"Wives, submit to your husbands as to the Lord. For the husband is the head of the wife as Christ is the head of the church, his body, of which he is the Savior. Now as the church submits to Christ, so also wives should submit to their husbands in everything.
"Husbands, love your wives, just as Christ loved the church and gave himself up for her to make her holy, cleansing her by the washing with water through the word, and to present her to himself as a radiant church, without stain or wrinkle or any other blemish, but holy and blameless. In this same way, husbands ought to love their wives as their own bodies. He who loves his wife loves himself. After all, no one ever hated his own body but he feeds and cares for it, just as Christ does the church -- for we are members of his body. 'For this reason a man will leave his father and mother and be united to his wife, and the two will become one flesh.' This is a profound mystery -- but I am talking about Christ and the church. However, each one of you also must love his wife as he loves himself, and the wife must respect her husband." NIV
I am profoundly saddened by the number of affairs and breakups going on in Christian marriages all around me. I can't tell you how many have happened just in the last year. And it begins with one or both of them consciously or unconsciously turning away from these commands God has clearly placed on the marriage relationship. And it's not all that hard to keep these promises -- submit and love. Be committed and do not turn away from that commitment. Period. No options, no plan B, no "if it works out." You make it work out! And if you have a "conciliatory attitude," you can make it work.

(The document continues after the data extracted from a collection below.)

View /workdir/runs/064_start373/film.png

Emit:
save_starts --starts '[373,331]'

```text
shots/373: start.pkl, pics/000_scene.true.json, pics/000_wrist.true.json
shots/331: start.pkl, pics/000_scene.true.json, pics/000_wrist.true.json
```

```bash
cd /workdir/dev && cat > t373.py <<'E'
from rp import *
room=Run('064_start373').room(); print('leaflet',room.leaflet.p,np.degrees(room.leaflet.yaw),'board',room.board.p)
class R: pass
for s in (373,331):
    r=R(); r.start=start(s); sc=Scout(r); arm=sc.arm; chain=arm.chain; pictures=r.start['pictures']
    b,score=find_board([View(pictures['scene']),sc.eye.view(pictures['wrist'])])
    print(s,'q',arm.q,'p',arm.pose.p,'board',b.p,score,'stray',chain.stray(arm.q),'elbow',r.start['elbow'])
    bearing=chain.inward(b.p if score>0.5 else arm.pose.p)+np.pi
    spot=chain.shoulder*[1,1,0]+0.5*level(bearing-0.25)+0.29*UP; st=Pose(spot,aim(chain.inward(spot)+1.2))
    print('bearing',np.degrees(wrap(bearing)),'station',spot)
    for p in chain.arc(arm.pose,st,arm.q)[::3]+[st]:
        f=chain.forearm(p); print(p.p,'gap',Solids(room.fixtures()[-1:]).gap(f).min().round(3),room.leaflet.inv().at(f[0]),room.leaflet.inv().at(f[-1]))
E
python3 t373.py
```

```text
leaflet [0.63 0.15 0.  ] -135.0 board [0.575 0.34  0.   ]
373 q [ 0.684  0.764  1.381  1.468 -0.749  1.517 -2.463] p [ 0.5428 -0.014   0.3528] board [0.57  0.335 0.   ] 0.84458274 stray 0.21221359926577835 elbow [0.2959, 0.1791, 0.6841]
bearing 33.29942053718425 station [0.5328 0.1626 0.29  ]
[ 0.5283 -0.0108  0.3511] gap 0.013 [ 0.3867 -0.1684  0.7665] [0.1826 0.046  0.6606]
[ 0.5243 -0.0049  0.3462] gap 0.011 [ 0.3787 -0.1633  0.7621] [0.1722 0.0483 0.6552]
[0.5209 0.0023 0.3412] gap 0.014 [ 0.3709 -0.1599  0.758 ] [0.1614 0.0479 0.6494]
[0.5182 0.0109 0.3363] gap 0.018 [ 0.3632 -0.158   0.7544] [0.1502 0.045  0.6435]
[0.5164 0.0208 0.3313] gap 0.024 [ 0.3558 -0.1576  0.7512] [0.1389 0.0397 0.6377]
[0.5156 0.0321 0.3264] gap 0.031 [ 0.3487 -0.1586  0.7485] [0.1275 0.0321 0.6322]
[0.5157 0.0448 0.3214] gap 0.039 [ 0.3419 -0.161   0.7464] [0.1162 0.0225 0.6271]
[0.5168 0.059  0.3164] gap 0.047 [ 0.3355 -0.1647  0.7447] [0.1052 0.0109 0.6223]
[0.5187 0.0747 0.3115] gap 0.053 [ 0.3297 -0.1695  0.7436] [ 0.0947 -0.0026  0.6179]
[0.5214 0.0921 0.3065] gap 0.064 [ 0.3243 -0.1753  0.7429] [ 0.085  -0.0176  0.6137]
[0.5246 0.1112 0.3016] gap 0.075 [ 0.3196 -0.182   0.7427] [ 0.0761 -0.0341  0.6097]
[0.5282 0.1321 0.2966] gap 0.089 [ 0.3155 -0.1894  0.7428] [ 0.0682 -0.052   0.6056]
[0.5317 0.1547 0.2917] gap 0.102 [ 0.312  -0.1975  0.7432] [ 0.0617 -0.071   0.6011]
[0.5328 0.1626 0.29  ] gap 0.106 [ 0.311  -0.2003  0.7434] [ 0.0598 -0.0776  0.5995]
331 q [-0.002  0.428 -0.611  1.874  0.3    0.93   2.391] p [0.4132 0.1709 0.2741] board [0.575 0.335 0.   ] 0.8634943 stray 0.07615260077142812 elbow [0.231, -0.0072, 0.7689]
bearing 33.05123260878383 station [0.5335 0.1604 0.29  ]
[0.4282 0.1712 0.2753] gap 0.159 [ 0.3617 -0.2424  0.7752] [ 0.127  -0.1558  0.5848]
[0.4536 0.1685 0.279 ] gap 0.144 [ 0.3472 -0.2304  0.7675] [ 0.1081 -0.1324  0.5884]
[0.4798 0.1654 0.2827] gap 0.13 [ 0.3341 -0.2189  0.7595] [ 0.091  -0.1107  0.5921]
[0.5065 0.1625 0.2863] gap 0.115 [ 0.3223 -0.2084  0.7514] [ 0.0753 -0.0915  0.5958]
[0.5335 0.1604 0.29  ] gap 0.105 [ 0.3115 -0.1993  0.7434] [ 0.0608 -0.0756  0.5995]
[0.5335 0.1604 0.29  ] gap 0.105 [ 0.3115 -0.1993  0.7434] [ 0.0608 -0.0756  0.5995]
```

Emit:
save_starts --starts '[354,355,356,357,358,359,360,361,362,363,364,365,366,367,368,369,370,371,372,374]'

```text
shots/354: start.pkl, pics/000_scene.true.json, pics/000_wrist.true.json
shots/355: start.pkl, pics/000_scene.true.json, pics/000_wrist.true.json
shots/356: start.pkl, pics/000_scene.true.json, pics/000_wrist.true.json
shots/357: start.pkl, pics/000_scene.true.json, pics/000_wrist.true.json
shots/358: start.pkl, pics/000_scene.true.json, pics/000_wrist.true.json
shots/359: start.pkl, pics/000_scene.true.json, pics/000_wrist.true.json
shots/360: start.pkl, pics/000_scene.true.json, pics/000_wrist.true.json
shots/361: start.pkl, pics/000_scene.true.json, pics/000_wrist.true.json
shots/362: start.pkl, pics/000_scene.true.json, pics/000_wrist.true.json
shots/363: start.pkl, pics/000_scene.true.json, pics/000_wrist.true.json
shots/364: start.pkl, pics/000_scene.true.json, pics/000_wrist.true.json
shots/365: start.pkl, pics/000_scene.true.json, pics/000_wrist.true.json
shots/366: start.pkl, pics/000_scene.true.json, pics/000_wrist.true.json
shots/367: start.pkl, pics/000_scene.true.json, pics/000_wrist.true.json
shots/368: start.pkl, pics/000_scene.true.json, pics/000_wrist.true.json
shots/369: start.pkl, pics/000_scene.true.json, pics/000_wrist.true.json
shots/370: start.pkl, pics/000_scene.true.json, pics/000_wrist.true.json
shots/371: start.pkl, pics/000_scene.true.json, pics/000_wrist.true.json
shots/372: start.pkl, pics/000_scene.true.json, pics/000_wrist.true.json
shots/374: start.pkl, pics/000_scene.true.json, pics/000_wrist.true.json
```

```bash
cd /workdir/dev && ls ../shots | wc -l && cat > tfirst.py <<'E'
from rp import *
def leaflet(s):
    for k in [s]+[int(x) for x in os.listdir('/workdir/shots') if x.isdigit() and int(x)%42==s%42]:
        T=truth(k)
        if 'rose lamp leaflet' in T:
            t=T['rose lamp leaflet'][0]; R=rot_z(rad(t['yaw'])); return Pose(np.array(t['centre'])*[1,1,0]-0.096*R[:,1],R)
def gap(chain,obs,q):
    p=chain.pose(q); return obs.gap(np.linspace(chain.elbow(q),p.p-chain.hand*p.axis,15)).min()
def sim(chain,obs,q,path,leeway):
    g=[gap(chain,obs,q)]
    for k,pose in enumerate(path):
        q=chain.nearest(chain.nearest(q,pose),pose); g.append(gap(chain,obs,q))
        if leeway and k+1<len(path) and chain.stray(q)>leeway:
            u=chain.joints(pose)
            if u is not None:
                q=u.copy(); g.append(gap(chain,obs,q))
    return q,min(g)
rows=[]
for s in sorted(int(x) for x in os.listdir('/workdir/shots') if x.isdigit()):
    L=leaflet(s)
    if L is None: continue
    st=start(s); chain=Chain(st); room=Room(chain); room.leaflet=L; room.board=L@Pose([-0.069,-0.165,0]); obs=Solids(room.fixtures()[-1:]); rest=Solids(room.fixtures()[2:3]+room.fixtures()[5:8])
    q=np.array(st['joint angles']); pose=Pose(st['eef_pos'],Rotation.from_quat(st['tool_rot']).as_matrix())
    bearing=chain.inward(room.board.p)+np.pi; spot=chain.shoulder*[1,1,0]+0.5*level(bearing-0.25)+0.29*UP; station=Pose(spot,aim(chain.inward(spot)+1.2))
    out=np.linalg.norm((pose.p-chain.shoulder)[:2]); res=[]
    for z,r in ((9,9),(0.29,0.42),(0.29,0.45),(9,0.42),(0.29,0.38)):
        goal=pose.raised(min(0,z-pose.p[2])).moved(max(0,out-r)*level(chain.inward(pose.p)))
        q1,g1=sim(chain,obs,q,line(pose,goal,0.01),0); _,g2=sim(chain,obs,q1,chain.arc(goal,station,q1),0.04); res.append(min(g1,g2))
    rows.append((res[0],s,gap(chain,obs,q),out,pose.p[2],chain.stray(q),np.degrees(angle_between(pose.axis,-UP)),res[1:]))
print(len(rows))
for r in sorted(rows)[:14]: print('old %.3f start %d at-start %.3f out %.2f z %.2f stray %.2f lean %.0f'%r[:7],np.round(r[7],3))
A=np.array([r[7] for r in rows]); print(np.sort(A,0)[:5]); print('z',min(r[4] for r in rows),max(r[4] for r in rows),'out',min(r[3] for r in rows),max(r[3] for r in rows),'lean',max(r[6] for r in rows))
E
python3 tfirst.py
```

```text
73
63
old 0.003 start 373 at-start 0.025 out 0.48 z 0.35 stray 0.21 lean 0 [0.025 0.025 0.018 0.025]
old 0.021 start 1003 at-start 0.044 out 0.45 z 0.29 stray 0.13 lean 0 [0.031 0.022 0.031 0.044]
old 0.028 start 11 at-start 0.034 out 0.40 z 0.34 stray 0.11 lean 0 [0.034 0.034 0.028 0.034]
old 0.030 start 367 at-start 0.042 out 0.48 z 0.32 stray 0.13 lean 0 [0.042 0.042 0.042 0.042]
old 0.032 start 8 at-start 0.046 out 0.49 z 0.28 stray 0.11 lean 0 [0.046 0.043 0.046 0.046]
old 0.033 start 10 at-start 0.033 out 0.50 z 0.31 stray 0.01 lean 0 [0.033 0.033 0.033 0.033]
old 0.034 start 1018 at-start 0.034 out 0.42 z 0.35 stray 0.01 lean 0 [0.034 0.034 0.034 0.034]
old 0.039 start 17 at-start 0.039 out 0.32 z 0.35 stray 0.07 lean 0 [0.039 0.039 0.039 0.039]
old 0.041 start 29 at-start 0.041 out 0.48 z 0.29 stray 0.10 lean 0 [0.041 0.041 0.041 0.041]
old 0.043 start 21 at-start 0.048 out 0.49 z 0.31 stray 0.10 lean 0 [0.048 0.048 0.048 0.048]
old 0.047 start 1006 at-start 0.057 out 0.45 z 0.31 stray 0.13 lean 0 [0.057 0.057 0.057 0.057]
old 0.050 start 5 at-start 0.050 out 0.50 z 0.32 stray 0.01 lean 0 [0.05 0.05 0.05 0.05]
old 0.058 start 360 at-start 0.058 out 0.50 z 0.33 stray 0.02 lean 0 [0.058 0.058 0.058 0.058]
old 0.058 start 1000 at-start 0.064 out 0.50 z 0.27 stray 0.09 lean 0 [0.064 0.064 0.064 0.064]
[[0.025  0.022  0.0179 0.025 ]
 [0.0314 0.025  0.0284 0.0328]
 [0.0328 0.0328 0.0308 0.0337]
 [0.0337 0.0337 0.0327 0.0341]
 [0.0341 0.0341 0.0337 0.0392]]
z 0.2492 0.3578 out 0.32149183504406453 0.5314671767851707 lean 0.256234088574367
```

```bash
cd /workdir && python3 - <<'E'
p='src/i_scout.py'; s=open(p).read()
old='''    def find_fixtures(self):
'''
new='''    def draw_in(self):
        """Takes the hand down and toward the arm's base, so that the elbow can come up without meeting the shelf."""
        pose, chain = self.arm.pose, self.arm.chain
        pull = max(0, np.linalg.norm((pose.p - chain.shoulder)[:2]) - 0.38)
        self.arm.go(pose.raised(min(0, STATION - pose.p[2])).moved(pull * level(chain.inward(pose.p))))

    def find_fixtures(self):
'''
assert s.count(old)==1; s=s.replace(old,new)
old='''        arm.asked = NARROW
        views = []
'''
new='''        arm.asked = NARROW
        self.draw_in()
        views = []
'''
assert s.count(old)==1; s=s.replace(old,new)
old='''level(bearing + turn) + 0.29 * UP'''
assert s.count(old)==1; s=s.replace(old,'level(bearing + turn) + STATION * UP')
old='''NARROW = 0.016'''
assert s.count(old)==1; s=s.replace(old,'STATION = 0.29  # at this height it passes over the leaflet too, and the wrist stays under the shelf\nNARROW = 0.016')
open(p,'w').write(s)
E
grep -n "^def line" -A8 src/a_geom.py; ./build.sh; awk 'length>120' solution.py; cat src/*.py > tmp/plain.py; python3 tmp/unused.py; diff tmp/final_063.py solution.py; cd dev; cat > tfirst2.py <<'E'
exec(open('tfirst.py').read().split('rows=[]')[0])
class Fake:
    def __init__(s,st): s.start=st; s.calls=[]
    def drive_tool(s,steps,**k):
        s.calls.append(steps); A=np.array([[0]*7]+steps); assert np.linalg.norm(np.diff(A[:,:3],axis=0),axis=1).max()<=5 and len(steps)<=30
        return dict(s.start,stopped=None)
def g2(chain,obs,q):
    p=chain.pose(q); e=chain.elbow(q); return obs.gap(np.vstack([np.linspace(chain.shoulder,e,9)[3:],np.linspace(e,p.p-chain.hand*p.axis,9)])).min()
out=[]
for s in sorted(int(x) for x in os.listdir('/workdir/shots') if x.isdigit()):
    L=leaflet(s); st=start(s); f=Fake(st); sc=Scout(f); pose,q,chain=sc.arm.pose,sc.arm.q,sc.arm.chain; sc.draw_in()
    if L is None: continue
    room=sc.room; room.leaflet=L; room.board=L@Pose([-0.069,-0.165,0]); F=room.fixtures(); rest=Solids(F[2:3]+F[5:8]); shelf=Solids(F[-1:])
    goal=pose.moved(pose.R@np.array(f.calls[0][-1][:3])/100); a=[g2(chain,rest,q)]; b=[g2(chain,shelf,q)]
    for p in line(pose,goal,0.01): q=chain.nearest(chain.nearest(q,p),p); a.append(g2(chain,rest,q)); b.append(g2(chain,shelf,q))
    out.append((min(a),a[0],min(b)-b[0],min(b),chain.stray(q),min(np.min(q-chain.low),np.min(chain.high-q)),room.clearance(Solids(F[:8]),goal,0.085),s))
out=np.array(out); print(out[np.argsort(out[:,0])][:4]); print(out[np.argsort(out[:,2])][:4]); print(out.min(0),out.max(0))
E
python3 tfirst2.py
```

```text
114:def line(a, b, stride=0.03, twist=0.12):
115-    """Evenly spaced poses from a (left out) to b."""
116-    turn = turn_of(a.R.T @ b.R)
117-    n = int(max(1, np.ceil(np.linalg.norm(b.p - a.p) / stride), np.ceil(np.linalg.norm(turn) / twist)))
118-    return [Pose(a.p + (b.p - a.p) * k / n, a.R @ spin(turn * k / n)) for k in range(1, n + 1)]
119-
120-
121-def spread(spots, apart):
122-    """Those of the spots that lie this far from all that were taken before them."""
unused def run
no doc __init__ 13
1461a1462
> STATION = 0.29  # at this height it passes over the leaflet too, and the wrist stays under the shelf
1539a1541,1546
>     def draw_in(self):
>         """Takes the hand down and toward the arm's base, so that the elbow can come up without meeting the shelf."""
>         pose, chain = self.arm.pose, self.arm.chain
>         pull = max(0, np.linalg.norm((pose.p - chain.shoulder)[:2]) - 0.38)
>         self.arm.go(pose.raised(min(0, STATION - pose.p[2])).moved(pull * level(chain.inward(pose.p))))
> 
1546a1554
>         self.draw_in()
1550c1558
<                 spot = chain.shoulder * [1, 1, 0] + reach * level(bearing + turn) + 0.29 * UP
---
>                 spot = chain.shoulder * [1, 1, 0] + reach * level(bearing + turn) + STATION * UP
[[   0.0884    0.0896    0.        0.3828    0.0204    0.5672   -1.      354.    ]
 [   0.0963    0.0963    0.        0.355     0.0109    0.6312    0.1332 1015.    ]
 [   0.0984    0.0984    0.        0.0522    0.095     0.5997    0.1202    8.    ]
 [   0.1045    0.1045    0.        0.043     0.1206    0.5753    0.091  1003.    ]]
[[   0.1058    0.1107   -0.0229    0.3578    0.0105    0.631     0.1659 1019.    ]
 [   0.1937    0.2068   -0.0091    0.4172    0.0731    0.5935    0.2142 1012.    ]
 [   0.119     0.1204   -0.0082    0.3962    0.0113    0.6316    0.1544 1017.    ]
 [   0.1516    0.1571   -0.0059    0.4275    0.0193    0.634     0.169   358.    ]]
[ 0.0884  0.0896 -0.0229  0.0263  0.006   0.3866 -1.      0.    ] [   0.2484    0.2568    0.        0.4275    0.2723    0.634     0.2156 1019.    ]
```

So where does it all begin to fall apart? How do we avoid that first pull away? Go back to the command in verse 18, "...be filled with the Spirit." If we are living in our new self and putting off the old self, if we are living to please God, if we are living "not as unwise but as wise," if we seek God's will daily and are filled with the Spirit, then we can build a relationship of love and submission that is lasting and reflects the love that Christ has for His church. That is one strong bond that no one can tear apart.
- Read Genesis 2:18-24 -- the first marriage. What was unique about Adam and Eve's marriage that is symbolic of the marriage covenant?
- What is the correlation between the success of our marriage and our daily walk with the Lord?
- Read Hosea 1-3. Here is the story of a marriage that symbolizes the love Christ has for His bride, the church. What can we learn from Hosea for our marriages? List the attributes of Hosea. For a contemporary novel based on Hosea, read Francine Rivers' book, Redeeming Love.
- Read 1 Corinthians 13 again and spend time thanking the Lord for the spouse you have the privilege of loving and ask Him to help you to love even better.
- Is your marriage hanging on by a thread? Humble yourself before the Lord, confess and ask forgiveness for your part of the problem, pray for your spouse, and be sure you stay right with the Lord every day. You can't control your spouse's spiritual walk, but you can control yours. Remain humbled before the Master and be filled with His Spirit. Love and submit to your spouse.